Long-standing interest in the effects of media has frequently been accompanied by a fascination with the relative power of the various communication channels to achieve those effects. Agenda setting has been no exception. Once people understand the basic idea of agenda setting, they are quick to ask which medium is more powerful in setting the public agenda. In the latter half of the twentieth century, attention was directed particularly at comparisons between newspapers and television. Now the panoply of social media has been added. The best answer to this question is: ‘It depends.’ Whether all these channels speak as a chorus, with little difference among them, or whether one or two channels clearly surpass the others in impact, varies considerably from one situation to another. Even where differences do exist, most of the channels contribute to these agenda-setting effects. We swim in a vast sea of news and information, a gestalt of communication channels, where the whole is far greater than the sum of its parts.

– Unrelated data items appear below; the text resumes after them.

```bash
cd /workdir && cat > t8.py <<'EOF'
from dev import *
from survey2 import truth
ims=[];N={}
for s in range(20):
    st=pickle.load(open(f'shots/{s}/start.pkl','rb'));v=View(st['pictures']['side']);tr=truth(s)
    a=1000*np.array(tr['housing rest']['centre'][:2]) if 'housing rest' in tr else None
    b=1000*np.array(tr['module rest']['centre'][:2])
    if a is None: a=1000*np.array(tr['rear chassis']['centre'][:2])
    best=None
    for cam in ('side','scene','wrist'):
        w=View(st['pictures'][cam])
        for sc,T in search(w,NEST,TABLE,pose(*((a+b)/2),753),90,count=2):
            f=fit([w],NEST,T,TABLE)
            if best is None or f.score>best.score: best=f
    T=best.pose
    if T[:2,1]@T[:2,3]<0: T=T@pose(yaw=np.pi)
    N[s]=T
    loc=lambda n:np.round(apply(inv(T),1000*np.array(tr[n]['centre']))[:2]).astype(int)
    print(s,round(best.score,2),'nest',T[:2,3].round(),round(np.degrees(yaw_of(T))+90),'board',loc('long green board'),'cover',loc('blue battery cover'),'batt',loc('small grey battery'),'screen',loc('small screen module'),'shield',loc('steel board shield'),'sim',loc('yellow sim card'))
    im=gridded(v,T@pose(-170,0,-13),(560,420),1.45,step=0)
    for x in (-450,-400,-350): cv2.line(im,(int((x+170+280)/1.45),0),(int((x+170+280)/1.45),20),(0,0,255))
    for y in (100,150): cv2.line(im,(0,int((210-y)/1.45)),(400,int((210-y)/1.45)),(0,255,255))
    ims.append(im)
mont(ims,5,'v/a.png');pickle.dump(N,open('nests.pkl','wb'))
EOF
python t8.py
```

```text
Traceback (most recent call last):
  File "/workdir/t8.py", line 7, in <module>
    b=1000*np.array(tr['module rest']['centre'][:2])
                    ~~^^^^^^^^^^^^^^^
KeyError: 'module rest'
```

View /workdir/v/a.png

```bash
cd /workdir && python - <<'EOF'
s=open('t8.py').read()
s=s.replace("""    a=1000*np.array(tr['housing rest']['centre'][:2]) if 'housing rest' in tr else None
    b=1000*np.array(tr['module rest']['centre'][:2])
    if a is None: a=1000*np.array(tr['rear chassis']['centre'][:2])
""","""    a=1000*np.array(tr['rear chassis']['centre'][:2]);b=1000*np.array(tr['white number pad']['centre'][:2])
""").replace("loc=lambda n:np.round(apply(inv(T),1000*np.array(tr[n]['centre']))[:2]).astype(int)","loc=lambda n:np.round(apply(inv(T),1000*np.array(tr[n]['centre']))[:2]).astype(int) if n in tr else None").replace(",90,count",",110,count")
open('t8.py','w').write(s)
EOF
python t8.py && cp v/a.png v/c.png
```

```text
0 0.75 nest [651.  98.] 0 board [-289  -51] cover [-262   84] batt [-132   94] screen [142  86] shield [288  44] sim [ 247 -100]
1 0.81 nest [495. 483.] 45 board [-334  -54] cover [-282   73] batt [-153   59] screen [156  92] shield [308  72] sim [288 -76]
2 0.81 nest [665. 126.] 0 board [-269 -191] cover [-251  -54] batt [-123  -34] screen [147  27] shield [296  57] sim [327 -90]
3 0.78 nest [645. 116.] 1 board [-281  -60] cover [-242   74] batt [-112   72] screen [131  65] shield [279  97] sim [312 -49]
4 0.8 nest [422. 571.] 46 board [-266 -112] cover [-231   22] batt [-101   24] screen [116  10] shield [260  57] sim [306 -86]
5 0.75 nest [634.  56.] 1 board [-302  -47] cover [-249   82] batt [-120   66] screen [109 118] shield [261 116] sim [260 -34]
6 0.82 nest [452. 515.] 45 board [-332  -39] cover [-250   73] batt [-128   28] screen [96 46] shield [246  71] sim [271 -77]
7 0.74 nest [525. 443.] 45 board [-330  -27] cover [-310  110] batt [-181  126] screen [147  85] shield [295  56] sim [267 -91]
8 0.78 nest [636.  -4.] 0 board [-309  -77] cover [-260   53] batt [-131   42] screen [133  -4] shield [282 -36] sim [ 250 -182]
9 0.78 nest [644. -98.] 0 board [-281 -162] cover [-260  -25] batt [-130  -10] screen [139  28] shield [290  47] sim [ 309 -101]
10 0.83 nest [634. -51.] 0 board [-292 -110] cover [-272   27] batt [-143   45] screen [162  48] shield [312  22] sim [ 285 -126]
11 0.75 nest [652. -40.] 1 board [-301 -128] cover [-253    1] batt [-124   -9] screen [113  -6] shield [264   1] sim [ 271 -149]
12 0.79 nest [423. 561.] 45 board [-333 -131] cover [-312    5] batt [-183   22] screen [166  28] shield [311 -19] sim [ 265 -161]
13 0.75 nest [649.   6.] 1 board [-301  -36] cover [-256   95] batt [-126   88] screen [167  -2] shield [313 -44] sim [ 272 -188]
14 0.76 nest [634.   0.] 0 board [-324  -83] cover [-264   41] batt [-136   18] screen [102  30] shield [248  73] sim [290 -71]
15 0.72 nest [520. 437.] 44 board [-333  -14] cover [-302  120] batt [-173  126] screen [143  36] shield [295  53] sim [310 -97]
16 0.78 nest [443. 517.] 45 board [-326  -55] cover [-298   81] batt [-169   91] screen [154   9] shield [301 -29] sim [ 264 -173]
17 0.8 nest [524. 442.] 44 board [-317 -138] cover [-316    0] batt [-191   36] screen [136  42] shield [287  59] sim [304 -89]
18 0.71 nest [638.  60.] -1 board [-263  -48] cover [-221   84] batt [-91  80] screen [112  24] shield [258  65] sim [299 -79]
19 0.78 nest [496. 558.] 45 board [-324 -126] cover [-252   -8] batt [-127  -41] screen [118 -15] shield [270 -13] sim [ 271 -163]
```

However, in the examination of media effects over the years, there has been a tendency to emphasize individual media more than the media collectively. This is particularly salient in the literature on media effects and political polarization, a body of work that has been studied in the agenda-setting literature under the rubric of ‘attribute agenda setting’. For instance, a study conducted in the context of the US elections of 2012 found that the affective attributes (e.g. morality, leadership, caring, intelligence, and honesty) of the candidates emphasized by a partisan channel (Fox News) produced a different agenda-setting process when compared to more neutral networks (CNN and NBC). 62This line of research confirms that people are influenced by the media they choose to use, such that polarization and the ensuing audience fragmentation does not weaken the existence of individual-level media effects.
In contrast, the concept of civic osmosis emphasizes this collective role of the media. And the proliferation of new media adds a rich variety of dynamic channels to this communication gestalt. Increasingly, we swim in a sea of diversity, and we need to understand the currents in this sea, both those that enhance communication and those that pollute the sea. Above all, we need to understand the sea as a whole, how it changes and shifts over time, and how it impacts the public agenda. There is abundant empirical evidence about the absorption of news and information from this communication gestalt that dates from the earliest days of our field to the present. In the benchmark 1940 Erie County study, Paul Lazarsfeld and his colleagues found substantial overlap in people’s use of the various mass media:
People highly exposed to one medium of communication also tend to be highly exposed to other media. There are relatively few who are highly exposed to one medium and little exposed to the other. 63
Although, in response to survey questions, people can name a particular news medium as their primary source – the newspaper that they read most mornings, the radio or TV news that they tune to with some regularity – people are far from immune to the larger news environment. In the 1996 Spanish national election, there was considerable similarity between people’s level of agreement with their primary medium’s agenda in comparison to their level of agreement with the agenda of the primary medium’s principal competitor. 64For example, among voters who identified Diario de Navarra as their primary news source, the agenda-setting correlation was +0.62. Their level of agreement with the competing local newspaper was +0.57. Across eighteen comparisons, the median difference in the correlations is only 0.09.